Rubin et al. (2017) reported that UV-induced fluorescence is detectable across multiple arachnid groups, but fluorescence outside Scorpiones often localizes to exposed soft tissues (e.g., membranous joints) and likely involves different compounds than those in scorpion cuticle. Horseshoe crabs (marine chelicerates) also exhibit cuticular fluorescence and possess a hyaline layer analogous to that of scorpions, though their fluorescent compounds remain to be fully characterized (Rubin et al., 2017). Fossil eurypterid cuticle shows hyaline-like layers as well, suggesting that cuticular fluorescence might be plesiomorphic within Chelicerata.

If cuticular fluorescence originated in aquatic chelicerate ancestors, its persistence in terrestrial scorpions could be nonadaptive in current contexts—i.e., a retained ancestral trait with limited contemporary function.
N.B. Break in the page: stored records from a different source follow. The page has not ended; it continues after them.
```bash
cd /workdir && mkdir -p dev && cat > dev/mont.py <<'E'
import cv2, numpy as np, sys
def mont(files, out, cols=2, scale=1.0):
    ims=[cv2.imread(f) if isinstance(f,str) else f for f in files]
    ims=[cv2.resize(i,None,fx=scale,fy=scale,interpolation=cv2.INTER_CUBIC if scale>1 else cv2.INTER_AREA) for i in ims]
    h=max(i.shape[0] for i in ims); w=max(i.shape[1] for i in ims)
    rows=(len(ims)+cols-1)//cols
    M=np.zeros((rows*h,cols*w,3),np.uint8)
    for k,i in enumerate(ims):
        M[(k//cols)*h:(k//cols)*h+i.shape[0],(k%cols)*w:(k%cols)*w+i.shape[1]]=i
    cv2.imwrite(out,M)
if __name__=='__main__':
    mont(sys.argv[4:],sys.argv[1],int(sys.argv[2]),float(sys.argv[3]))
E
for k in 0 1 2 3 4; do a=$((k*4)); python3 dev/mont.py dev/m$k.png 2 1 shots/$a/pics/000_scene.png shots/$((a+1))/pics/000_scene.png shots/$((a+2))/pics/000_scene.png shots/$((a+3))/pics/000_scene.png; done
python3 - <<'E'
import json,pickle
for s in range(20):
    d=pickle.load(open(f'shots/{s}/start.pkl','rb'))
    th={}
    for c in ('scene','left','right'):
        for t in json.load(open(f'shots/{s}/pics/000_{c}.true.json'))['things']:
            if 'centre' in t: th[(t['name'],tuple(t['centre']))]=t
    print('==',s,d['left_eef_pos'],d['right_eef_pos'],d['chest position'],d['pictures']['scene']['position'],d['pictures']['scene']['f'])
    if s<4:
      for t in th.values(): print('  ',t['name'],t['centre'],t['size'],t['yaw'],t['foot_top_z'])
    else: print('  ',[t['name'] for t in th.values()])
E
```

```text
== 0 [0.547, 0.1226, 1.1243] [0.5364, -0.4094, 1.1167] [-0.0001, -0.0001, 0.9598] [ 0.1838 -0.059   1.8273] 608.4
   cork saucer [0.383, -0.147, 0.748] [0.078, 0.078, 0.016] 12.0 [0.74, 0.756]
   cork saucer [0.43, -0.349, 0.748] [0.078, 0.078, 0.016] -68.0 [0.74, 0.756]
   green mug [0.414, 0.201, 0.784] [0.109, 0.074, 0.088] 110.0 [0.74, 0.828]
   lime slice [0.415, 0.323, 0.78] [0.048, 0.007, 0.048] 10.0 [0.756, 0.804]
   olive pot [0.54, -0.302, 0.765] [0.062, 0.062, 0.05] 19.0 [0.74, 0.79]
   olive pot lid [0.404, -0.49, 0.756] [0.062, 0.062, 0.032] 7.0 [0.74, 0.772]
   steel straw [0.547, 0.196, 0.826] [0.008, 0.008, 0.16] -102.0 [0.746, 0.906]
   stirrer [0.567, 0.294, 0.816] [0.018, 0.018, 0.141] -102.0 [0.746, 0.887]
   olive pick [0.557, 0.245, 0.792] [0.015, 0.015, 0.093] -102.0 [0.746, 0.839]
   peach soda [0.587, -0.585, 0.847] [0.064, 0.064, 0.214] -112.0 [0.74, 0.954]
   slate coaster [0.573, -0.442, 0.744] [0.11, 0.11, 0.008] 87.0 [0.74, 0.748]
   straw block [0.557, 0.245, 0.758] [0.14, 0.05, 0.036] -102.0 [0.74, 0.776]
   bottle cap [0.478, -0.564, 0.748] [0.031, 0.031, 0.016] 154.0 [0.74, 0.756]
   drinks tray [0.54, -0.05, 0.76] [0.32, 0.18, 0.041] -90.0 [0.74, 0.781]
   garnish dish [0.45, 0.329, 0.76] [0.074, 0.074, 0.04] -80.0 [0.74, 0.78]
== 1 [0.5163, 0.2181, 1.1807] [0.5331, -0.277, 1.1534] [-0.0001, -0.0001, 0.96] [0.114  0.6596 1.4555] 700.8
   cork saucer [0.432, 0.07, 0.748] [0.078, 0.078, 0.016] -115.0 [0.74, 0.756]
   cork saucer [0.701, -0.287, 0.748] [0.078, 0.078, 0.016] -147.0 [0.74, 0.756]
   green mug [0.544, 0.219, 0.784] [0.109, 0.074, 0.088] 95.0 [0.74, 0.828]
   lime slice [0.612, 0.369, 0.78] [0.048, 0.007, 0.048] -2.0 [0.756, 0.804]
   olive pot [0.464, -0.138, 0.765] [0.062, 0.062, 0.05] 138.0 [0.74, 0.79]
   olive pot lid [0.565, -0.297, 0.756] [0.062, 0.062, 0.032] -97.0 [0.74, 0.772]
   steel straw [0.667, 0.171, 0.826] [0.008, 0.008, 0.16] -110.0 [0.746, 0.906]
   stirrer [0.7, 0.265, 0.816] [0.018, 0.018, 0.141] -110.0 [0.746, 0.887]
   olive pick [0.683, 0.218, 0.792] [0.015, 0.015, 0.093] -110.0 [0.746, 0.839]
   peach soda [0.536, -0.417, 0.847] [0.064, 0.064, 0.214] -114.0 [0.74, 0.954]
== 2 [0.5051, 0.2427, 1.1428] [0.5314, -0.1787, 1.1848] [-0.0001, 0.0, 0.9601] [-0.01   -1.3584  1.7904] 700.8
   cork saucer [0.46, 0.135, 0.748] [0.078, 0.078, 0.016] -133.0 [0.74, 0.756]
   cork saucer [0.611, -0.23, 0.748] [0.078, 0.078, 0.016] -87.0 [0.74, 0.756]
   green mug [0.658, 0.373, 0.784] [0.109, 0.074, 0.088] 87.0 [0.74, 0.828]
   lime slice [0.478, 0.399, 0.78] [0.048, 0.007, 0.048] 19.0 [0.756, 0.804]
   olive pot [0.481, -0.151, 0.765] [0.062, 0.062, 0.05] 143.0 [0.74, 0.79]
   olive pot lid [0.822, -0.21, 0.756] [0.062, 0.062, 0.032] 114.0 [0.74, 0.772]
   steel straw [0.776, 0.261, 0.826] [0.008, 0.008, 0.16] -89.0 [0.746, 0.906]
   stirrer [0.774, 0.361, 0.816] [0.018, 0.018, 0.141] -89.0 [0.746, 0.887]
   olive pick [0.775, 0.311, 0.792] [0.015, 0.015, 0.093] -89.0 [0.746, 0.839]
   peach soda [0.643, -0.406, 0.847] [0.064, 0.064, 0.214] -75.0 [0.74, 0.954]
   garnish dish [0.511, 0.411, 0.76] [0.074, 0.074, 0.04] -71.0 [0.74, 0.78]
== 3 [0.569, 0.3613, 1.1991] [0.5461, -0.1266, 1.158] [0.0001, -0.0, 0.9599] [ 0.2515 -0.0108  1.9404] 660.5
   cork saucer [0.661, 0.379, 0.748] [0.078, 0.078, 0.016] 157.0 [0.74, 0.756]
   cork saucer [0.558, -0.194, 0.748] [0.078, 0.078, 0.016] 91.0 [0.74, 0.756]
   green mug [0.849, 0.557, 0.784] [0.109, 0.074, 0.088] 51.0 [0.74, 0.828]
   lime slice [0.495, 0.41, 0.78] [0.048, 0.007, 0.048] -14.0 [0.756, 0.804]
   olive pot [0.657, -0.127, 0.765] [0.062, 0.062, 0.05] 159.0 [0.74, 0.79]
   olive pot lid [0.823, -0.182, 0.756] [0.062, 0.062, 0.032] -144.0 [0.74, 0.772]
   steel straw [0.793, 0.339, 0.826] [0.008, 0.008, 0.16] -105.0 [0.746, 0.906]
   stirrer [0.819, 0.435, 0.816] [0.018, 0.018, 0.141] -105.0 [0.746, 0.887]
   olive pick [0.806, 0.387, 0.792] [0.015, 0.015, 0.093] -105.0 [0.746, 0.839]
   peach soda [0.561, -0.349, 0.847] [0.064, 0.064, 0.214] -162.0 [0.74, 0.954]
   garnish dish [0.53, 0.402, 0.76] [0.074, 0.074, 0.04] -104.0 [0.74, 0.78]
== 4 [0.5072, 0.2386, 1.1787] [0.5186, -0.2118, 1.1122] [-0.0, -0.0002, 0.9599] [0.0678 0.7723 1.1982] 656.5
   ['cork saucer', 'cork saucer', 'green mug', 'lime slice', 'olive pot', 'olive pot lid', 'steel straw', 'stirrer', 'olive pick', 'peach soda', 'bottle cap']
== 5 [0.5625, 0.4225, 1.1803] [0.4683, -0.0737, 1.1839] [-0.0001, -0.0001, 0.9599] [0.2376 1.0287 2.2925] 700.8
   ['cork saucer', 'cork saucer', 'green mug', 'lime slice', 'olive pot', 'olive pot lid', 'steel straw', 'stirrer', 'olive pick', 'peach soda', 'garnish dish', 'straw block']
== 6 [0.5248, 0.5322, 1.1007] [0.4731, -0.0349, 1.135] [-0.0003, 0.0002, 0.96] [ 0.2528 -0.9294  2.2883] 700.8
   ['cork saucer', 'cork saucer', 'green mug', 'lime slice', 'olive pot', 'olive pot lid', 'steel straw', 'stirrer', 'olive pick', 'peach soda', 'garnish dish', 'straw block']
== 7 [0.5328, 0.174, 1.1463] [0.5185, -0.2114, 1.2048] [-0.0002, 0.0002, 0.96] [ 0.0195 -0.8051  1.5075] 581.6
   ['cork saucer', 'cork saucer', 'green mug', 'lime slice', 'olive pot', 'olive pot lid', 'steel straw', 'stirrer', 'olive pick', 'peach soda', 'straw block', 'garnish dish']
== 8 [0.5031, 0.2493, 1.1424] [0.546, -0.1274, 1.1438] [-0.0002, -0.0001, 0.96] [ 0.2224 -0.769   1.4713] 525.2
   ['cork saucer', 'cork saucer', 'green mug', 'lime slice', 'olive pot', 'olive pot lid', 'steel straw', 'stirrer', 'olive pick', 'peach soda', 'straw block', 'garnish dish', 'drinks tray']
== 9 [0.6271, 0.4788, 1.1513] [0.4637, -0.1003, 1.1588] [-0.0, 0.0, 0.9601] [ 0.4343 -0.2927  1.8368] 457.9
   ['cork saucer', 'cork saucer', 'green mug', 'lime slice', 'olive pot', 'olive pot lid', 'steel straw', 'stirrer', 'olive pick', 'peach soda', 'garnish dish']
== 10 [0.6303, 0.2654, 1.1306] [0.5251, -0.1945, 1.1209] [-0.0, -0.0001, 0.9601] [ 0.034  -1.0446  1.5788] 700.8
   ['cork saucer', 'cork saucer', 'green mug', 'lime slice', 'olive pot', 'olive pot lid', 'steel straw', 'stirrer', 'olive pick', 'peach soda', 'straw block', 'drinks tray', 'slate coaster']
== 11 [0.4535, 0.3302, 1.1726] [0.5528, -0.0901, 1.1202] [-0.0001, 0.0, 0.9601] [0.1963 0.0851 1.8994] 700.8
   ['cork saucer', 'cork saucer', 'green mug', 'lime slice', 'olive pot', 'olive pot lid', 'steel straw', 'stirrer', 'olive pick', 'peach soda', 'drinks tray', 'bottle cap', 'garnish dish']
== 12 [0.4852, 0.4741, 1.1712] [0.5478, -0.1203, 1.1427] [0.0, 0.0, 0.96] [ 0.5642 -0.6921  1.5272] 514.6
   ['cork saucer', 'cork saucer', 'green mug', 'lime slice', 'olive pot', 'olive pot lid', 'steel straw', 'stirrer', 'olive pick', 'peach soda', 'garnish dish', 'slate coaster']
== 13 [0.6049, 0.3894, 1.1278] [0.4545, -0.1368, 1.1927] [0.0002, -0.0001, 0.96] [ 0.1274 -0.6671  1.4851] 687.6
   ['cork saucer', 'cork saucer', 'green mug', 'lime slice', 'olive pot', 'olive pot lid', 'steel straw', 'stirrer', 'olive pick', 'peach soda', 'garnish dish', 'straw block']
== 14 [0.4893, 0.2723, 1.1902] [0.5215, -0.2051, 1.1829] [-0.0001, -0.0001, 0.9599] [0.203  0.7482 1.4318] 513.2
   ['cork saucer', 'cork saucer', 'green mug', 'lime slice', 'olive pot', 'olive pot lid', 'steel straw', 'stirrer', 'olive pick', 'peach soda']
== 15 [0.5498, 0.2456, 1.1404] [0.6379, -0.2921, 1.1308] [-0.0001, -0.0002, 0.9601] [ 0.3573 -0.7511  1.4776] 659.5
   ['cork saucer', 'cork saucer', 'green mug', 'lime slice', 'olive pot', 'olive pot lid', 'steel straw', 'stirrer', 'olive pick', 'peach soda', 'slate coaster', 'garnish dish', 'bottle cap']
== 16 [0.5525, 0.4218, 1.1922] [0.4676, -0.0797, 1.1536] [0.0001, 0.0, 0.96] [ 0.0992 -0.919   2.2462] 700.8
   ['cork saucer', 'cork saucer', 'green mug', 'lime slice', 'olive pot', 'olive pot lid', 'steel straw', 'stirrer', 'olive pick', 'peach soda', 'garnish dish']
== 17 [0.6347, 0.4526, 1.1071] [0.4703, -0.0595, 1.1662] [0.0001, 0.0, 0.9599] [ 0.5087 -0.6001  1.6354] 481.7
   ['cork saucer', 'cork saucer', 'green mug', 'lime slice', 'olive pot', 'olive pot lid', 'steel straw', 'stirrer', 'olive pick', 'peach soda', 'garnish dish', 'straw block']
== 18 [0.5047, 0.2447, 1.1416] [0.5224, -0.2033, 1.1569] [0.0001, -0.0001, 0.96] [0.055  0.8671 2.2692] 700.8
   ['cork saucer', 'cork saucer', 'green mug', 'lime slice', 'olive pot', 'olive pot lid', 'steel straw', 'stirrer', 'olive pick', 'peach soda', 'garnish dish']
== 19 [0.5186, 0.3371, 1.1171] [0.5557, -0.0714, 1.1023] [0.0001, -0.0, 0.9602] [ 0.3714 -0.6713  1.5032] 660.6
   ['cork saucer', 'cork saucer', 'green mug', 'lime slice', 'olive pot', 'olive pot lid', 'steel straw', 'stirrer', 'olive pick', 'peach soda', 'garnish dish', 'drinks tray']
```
Although UV fluorescence has been observed in many scorpion taxa and was long considered universal, not all described species have been tested. In 2012, Lourenço reported several species in the family Chaerilidae that do not fluoresce under UV illumination (Lourenço, 2012).

Chaerilids are a modestly sized group (about fifty described species) distributed from India to Southeast Asia. Studies of nine chaerilid species found no fluorescence regardless of eye presence or habitat (surface vs. cave), suggesting a lineage-wide loss or absence of cuticular fluorescence rather than a simple ecological loss of function.

Photographs of non-fluorescent chaerilids are available in the cited literature and online resource.

The occurrence of non-fluorescent scorpions demonstrates that fluorescence is not an absolute diagnostic trait of Scorpiones and supports the view that fluorescence may be evolutionarily labile or sometimes functionally redundant.